Даже немного зло. И в этом шепоте тоже слышалась мучительная, ставшая ненавистной жажда пяти лет, которая теперь наконец могла быть утолена. Может, рана в плече еще отзывалась болью на эти усилия, но ему это сейчас было все равно. Он добрался до источника блаженства, к которому отчаянно стремился годами.
Если бы она могла сейчас оценивать, то нашла бы, что Мистина с ней обходится скорее жестко, чем нежно. Но оценивать она не могла, захваченная ощущениями, не оставившими места ни единой мысли. И она получала именно то, в чем нуждалась. Эта нетерпеливая грубость происходила от полноты, разрывающей жилы, и эту мощь мужского начала Эльга впитывала всей кожей, каждой мышцей, каждой частичкой тела, прикасавшейся к нему и ощущавшей его близость.

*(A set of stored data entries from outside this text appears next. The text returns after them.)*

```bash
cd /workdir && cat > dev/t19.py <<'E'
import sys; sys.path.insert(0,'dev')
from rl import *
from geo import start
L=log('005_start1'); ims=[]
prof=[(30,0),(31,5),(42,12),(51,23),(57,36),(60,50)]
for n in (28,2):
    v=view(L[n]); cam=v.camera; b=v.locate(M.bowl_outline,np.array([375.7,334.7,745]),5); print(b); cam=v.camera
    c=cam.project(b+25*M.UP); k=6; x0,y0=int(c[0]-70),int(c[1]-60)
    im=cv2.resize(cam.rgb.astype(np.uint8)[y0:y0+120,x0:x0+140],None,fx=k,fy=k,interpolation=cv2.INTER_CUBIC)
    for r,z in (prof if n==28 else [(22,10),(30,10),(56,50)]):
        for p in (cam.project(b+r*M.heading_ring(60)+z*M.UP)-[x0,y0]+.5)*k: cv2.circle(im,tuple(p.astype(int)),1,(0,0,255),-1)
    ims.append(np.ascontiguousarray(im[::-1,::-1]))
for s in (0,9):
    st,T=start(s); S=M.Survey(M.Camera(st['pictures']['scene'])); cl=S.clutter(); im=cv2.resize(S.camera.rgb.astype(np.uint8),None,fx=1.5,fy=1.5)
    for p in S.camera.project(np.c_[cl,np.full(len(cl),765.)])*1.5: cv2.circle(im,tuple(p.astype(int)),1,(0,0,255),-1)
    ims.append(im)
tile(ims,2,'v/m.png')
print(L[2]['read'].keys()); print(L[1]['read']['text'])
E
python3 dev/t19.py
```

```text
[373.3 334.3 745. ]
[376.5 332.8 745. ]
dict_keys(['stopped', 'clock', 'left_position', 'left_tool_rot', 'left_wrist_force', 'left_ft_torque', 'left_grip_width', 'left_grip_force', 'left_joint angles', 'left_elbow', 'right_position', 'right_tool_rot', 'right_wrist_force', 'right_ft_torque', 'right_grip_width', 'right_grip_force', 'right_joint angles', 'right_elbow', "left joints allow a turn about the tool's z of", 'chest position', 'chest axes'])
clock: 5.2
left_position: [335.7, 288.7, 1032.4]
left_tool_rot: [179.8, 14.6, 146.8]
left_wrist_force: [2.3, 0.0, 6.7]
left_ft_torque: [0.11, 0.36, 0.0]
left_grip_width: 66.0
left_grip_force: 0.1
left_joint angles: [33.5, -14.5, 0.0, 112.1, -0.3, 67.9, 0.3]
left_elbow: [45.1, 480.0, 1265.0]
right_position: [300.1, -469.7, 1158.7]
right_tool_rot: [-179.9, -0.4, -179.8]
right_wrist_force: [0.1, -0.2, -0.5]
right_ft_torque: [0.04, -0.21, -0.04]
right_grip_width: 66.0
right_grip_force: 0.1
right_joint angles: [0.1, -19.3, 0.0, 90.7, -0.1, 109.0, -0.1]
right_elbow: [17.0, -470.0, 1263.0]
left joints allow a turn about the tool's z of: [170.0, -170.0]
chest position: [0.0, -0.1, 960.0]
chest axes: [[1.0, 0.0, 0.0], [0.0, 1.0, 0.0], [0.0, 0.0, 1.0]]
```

…То, что в ее прежней жизни было под запретом, теперь случилось, и она ничуть о том не жалела. И если люди узнают, то у Ингвара будет законный повод обвинить ее в измене и объявить себя единственным владыкой Русской земли.
Но эти мелькающие в отдалении мысли удивительно мало ее занимали. Все это был вздор по сравнению с мягким облаком блаженства, заполнившим живот; вся кровь ее превратилась в теплое сладкое молоко, и каждый вдох нес новое ощущение разлитого по всему телу наслаждения.
Мистина, подняв голову, стал снова целовать ее, не давая опомниться; они будто лежали на дне глубокого теплого моря, и было совсем непонятно, как выбираться отсюда на берег обыденной жизни. Сейчас она не понимала, как не умерла в том холоде, что окружал ее еще нынче утром, и как стала бы жить дальше, не случись того, что случилось.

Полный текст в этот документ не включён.